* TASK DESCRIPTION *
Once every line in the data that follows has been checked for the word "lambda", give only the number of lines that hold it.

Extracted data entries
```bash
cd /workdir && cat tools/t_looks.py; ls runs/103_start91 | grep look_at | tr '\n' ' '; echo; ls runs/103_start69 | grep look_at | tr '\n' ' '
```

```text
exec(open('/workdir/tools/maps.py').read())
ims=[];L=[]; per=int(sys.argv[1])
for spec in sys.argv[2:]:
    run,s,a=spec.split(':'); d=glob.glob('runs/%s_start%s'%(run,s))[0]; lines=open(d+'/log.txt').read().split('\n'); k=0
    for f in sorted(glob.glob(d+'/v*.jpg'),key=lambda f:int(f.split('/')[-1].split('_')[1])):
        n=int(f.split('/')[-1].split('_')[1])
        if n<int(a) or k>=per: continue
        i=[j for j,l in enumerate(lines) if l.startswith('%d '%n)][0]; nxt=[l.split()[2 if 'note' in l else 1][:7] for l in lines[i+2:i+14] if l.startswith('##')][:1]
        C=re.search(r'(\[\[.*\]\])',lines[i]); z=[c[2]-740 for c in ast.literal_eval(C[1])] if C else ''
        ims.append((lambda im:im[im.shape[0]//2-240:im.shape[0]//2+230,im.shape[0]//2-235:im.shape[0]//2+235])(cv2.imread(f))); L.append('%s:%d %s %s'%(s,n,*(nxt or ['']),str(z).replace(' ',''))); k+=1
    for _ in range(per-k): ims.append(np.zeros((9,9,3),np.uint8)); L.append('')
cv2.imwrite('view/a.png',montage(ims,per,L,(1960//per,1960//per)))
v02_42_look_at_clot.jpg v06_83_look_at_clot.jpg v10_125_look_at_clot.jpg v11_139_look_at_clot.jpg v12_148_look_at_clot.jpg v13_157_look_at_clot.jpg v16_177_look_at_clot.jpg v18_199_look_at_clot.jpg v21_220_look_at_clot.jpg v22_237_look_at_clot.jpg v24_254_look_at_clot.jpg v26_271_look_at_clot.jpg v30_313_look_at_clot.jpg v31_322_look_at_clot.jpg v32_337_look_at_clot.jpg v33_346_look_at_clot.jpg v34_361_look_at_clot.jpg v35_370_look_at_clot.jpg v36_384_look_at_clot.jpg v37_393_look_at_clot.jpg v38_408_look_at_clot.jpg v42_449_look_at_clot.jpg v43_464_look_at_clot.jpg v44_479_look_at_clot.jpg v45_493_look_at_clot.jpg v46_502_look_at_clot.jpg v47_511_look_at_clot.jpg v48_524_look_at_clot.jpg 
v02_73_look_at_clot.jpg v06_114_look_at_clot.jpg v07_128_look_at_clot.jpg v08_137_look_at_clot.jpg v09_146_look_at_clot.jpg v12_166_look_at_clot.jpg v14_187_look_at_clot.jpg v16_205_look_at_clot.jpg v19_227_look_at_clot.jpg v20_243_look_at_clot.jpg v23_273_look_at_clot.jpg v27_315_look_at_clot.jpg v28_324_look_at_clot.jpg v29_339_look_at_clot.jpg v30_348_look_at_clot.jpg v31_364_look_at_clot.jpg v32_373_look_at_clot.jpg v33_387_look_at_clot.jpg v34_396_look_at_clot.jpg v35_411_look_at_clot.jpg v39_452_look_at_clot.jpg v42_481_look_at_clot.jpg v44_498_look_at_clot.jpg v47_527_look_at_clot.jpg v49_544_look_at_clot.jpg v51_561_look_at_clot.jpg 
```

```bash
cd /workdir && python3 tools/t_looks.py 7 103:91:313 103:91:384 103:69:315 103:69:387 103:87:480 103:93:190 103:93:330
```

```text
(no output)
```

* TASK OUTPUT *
2